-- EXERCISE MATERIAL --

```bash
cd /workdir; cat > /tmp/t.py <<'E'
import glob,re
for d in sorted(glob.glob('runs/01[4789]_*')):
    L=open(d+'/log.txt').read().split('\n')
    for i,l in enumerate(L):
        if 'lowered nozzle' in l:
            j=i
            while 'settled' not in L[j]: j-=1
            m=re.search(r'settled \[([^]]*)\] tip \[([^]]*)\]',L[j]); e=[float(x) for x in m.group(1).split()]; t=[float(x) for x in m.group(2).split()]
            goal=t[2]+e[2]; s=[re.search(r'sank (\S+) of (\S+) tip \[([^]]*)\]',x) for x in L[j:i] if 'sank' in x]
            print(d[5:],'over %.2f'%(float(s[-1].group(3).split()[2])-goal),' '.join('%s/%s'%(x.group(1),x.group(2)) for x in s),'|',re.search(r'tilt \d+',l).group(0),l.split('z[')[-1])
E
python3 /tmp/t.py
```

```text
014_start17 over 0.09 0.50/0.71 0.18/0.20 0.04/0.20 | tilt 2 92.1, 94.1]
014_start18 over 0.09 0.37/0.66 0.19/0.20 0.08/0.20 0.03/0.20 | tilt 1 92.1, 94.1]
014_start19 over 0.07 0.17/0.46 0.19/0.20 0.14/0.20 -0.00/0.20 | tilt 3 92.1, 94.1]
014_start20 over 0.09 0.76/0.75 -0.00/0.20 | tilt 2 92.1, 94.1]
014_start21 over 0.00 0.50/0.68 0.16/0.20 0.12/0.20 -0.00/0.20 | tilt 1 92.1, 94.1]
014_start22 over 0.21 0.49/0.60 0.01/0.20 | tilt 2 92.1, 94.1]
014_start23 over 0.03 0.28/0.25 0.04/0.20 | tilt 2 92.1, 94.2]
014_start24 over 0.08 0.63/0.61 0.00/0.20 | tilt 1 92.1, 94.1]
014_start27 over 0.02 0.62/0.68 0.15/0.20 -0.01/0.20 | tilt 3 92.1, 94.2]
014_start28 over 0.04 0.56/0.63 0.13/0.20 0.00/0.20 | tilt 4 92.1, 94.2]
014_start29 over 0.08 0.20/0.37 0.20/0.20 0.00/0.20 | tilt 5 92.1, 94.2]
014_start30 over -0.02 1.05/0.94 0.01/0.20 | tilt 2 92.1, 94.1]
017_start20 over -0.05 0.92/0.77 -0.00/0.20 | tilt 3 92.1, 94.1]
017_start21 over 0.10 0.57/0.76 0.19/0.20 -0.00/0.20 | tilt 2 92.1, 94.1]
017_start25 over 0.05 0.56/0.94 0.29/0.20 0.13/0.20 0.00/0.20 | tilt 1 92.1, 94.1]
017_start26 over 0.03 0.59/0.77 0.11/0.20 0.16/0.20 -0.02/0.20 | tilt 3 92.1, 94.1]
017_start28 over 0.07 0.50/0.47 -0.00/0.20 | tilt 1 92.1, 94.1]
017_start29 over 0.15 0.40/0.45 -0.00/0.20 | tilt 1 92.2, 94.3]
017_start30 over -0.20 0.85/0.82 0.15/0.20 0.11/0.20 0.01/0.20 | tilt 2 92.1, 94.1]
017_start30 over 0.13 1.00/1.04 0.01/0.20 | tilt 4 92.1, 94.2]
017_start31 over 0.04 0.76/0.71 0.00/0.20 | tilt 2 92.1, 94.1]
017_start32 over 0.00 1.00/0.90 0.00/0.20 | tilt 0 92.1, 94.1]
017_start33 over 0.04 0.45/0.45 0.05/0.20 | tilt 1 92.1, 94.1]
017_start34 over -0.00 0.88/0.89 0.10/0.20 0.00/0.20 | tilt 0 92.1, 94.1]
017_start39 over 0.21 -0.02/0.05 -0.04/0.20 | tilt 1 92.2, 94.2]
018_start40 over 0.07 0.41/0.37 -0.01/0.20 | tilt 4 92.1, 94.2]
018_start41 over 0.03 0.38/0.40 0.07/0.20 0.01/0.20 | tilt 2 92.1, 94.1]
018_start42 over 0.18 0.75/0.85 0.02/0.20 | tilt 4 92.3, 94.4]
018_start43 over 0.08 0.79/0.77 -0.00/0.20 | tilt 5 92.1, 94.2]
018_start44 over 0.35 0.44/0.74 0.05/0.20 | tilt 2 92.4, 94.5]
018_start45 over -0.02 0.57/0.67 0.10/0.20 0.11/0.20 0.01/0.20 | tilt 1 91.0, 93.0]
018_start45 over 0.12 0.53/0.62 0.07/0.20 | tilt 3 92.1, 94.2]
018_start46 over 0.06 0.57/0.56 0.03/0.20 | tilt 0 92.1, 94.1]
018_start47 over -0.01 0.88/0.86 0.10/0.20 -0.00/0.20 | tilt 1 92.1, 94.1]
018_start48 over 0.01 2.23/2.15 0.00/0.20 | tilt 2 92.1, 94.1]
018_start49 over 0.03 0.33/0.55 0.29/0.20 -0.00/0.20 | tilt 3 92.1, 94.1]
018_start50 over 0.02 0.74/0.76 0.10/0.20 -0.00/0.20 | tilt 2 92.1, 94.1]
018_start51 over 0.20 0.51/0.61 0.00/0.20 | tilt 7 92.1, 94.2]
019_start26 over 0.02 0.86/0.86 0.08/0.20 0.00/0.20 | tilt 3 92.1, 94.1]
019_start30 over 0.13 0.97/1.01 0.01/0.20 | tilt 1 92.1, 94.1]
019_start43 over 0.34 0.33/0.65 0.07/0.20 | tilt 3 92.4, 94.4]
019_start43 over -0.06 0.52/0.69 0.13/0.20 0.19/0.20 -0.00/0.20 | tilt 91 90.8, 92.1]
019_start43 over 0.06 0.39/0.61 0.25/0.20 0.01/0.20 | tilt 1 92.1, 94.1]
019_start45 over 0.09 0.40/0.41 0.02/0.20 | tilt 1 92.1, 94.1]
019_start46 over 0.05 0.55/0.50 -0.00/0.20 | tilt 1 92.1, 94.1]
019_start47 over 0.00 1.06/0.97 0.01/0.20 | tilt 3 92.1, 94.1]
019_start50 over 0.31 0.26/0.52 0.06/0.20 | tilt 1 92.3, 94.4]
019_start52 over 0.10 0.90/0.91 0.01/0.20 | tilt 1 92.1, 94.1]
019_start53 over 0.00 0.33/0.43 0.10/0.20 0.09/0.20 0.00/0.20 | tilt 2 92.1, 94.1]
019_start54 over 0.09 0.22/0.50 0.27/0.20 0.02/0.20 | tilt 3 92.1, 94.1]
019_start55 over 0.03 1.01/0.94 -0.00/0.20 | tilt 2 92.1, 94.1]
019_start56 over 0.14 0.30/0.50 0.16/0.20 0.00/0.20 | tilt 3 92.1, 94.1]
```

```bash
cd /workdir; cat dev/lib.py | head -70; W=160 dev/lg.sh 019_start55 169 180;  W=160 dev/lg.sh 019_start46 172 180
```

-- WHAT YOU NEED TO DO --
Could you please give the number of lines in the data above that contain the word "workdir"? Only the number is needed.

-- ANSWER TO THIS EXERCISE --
2